After a tutoring session, I was talking to the student’s father, and I happened to notice a book on his shelf by William Osler. My Dad had frequently spoken to me about Osler, a Canadian physician who was one of the “Big Four” founders of the medical school at Johns Hopkins, and I mentioned that it seemed like education was in a similar spot today – some things work (like washing your hands back then), a lot of things don’t (like prescribing cocaine and ‘laudanum’). He laughed and said that he envied me. I was pretty surprised. He was a very successful and highly respected doctor – I believe he actually wrote some of the questions for one of the medical board exams. Why would he envy me?

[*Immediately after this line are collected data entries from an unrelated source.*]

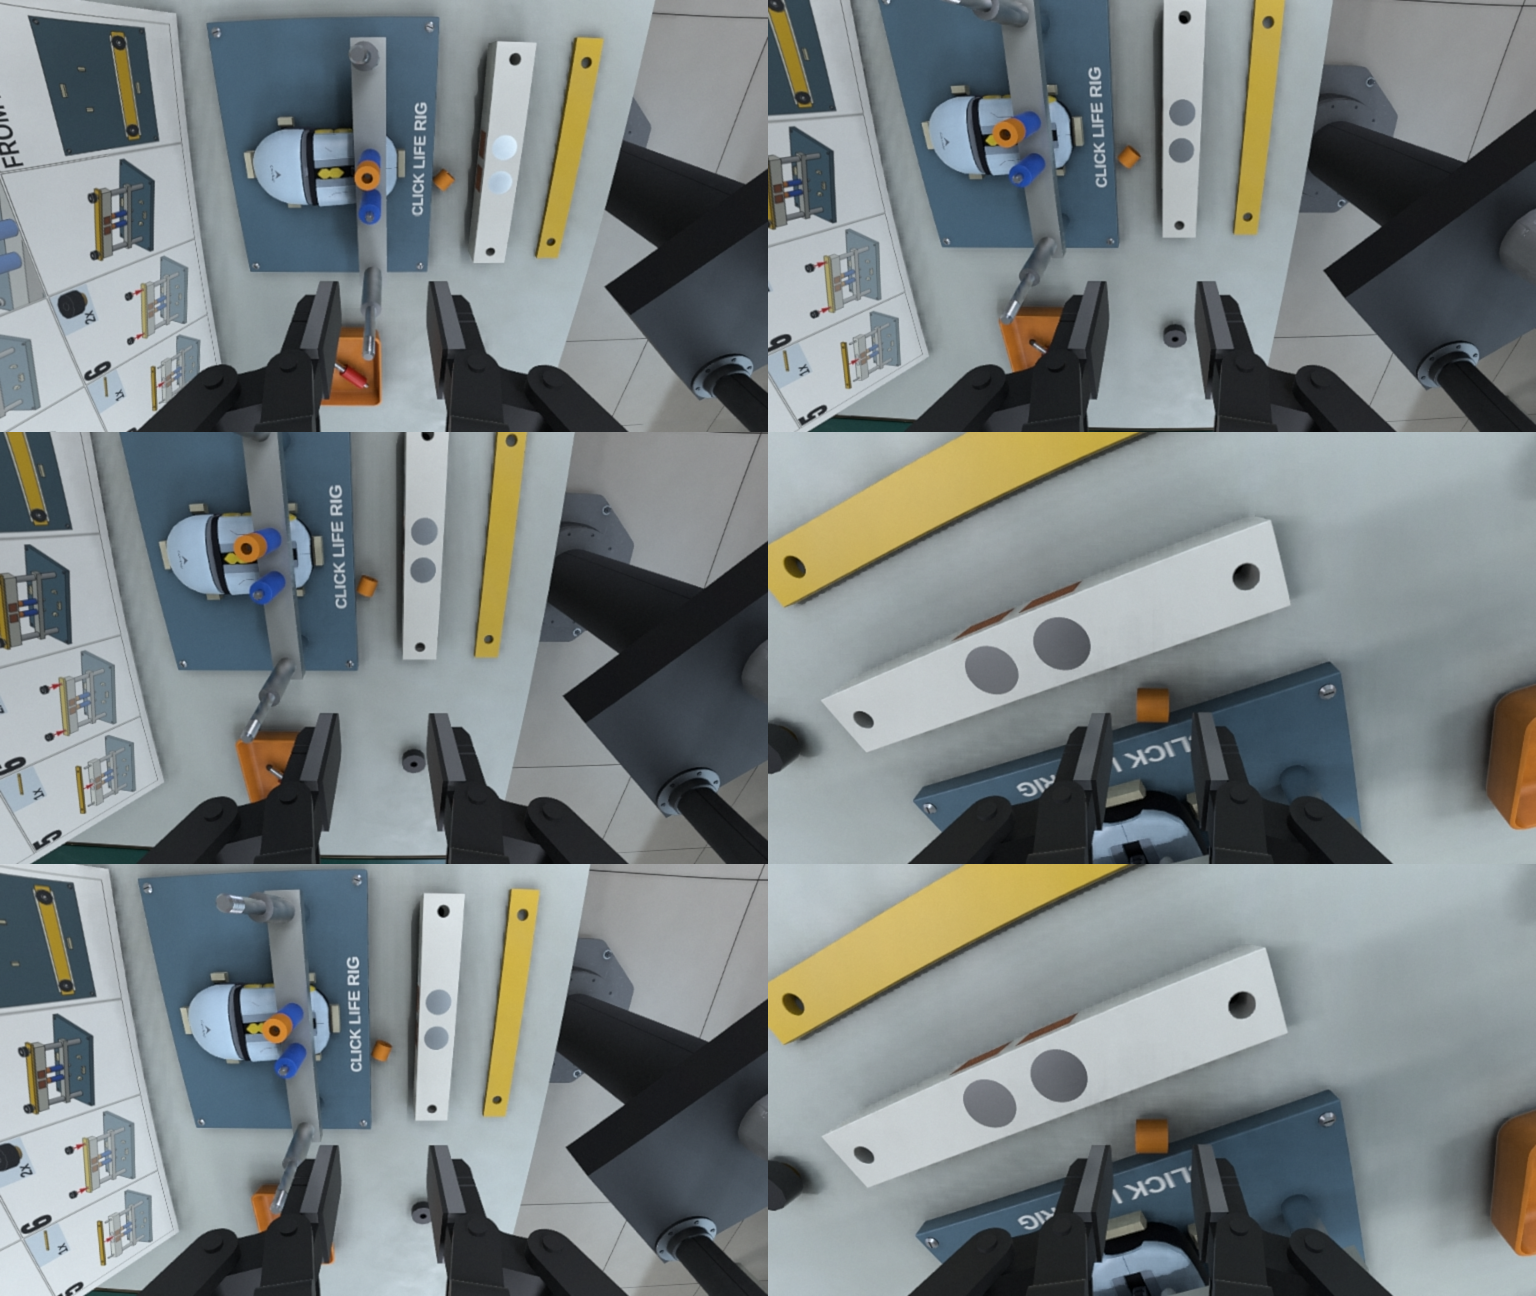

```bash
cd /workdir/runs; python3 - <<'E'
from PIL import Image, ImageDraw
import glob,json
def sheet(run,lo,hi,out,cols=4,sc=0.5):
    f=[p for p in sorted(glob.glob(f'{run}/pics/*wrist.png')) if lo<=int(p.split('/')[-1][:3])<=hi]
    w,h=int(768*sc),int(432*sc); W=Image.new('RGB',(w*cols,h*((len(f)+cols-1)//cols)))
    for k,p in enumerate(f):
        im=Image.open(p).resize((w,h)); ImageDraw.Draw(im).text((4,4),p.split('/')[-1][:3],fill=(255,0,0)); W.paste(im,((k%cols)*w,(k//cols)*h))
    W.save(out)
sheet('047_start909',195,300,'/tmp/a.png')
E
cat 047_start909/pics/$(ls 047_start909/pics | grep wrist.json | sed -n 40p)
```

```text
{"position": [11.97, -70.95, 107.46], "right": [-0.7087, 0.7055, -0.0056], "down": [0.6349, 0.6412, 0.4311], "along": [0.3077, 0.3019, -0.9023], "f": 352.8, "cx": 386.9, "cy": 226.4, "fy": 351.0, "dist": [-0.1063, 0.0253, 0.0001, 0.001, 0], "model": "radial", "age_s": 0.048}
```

“We have so many answers now,” he said. “There’s no room for experimentation or finding your own solutions.” True, you could be a researcher, but that would probably mean focusing on one question for a very long time. A clinical physician, seeing one patient after the next, rarely has the freedom to adopt his own course of treatment, let alone discover new diseases or invent novel cures.
On the other hand, we tutors get to create our own materials, our own methods, our own explanations, even our own adaptive math practice tools! It’s frustrating that education isn’t a science, but it’s also an opportunity for us. Maybe education is a little behind other fields, but we are the ones who get the chance to push it forward.
Your doctor friend is lucky to work in a profession that at least attempts to be based on evidence. So much of education is dominated by grifters who promote ideas that lack evidence. Education is stuck in the days of laundanum.
Fortunately, we have excellent tutors like you to save students who are failed by education fads.
I love how you frame the challenges we educators face as an opportunity to appreciate.